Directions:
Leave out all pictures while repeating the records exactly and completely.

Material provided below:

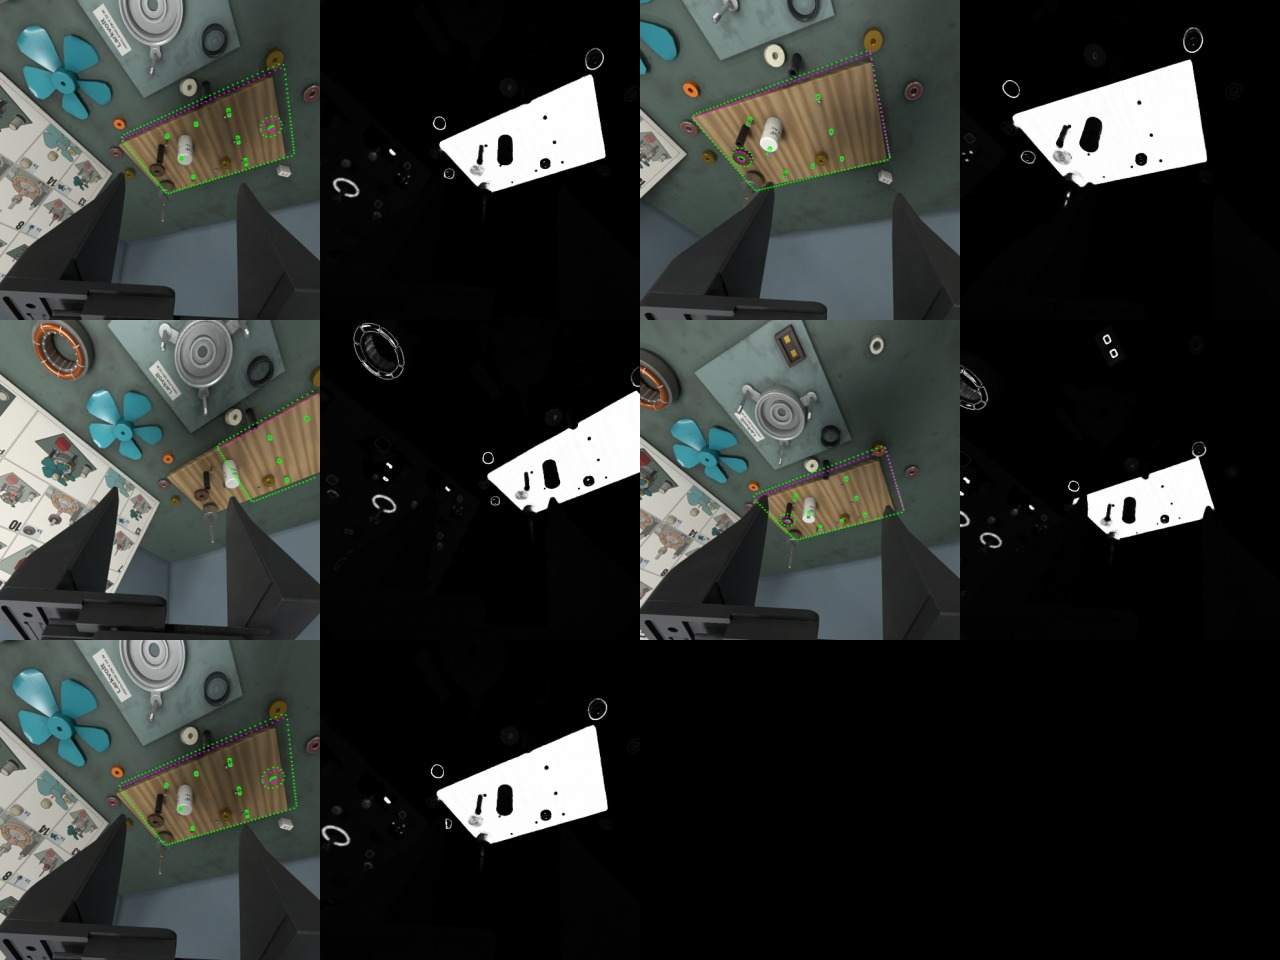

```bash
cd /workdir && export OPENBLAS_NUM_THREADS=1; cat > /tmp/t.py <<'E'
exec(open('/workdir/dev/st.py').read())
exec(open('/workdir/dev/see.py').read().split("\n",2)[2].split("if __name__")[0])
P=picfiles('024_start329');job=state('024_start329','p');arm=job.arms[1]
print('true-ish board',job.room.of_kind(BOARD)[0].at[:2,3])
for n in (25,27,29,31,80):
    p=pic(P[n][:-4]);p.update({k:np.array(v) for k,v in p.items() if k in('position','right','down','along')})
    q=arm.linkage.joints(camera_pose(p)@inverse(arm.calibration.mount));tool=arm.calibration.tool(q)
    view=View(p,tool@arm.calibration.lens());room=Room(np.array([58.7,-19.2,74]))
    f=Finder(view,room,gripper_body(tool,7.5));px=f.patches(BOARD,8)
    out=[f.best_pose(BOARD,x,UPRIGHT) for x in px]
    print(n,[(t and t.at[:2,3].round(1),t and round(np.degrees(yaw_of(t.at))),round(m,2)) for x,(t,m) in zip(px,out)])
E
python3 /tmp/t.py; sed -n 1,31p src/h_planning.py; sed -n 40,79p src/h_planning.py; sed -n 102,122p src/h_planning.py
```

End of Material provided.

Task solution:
```bash
cd /workdir && export OPENBLAS_NUM_THREADS=1; cat > /tmp/t.py <<'E'
exec(open('/workdir/dev/st.py').read())
exec(open('/workdir/dev/see.py').read().split("\n",2)[2].split("if __name__")[0])
P=picfiles('024_start329');job=state('024_start329','p');arm=job.arms[1]
print('true-ish board',job.room.of_kind(BOARD)[0].at[:2,3])
for n in (25,27,29,31,80):
    p=pic(P[n][:-4]);p.update({k:np.array(v) for k,v in p.items() if k in('position','right','down','along')})
    q=arm.linkage.joints(camera_pose(p)@inverse(arm.calibration.mount));tool=arm.calibration.tool(q)
    view=View(p,tool@arm.calibration.lens());room=Room(np.array([58.7,-19.2,74]))
    f=Finder(view,room,gripper_body(tool,7.5));px=f.patches(BOARD,8)
    out=[f.best_pose(BOARD,x,UPRIGHT) for x in px]
    print(n,[(t and t.at[:2,3].round(1),t and round(np.degrees(yaw_of(t.at))),round(m,2)) for x,(t,m) in zip(px,out)])
E
python3 /tmp/t.py; sed -n 1,31p src/h_planning.py; sed -n 40,79p src/h_planning.py; sed -n 102,122p src/h_planning.py
```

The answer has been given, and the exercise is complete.